Like... what do you say to that?! - "oh which one of us would do it to the other?" -and what, did Taylor fucking volunteer?? Just like - "he can pull my hair, it's chill" - WTF?!
Or did he suggest it in the first place, like they were discussing things that would that could be part of Alex and Henry's dynamic and he's just like - "he could pull my hair?" -and the other three just stared at him for a second, because wtf that's a intensely intimate action to suggest?!

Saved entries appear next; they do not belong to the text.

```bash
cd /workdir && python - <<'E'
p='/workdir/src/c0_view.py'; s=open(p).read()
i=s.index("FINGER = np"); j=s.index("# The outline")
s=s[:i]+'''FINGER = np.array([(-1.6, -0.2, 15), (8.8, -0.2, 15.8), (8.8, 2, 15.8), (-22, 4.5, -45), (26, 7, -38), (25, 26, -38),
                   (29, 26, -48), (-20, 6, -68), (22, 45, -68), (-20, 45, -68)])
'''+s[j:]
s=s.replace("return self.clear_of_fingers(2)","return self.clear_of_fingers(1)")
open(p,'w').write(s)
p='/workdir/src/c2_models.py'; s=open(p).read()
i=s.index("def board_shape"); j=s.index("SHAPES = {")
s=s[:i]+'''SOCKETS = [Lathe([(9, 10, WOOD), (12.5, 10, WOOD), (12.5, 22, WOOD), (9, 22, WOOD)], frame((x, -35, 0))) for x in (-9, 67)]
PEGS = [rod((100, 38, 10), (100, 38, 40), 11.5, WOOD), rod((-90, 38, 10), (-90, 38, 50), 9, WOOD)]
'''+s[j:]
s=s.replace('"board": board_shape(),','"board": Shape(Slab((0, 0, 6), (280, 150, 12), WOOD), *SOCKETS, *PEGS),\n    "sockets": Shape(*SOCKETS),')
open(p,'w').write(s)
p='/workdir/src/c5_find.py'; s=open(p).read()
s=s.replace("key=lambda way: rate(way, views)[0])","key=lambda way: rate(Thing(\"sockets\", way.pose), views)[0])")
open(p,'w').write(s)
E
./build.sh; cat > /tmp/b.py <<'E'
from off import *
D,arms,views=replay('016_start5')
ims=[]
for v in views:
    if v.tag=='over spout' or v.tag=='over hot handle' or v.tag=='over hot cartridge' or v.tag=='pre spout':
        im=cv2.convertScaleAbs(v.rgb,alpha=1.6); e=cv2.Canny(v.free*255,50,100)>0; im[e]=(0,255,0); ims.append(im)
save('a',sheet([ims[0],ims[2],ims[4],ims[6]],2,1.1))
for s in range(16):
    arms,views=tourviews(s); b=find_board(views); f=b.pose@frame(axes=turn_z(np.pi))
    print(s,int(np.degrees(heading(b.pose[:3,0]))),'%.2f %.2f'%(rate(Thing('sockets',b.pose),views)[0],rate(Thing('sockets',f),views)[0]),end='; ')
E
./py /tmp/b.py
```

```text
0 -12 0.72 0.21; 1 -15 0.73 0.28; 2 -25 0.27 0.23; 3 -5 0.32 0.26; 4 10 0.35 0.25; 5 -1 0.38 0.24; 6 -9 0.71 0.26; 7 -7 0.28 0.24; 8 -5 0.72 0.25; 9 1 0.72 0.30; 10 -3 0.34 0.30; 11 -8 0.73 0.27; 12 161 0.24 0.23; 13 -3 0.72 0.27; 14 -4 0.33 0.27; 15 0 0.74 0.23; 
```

Hair touching in general is really intimate, in like, every context, at least I think to most people, and definitely to me. Most people wouldn't just let someone, even someone they were friends with, start playing with their hair or touching their head. I wouldn't even let my best friend randomly touch my head; I would instinctually try to bite their hand off (not a joke). Maybe I'm a slight bit more touch-repulsed than most, but I feel like it's safe to say that the majority of people don't want their hair and head being touched, grabbed, or played with unless they say so.
And again, they do it CONSISTENTLY. It's not a one and done scene. It is an actual dynamic between Alex and Henry they chose to establish.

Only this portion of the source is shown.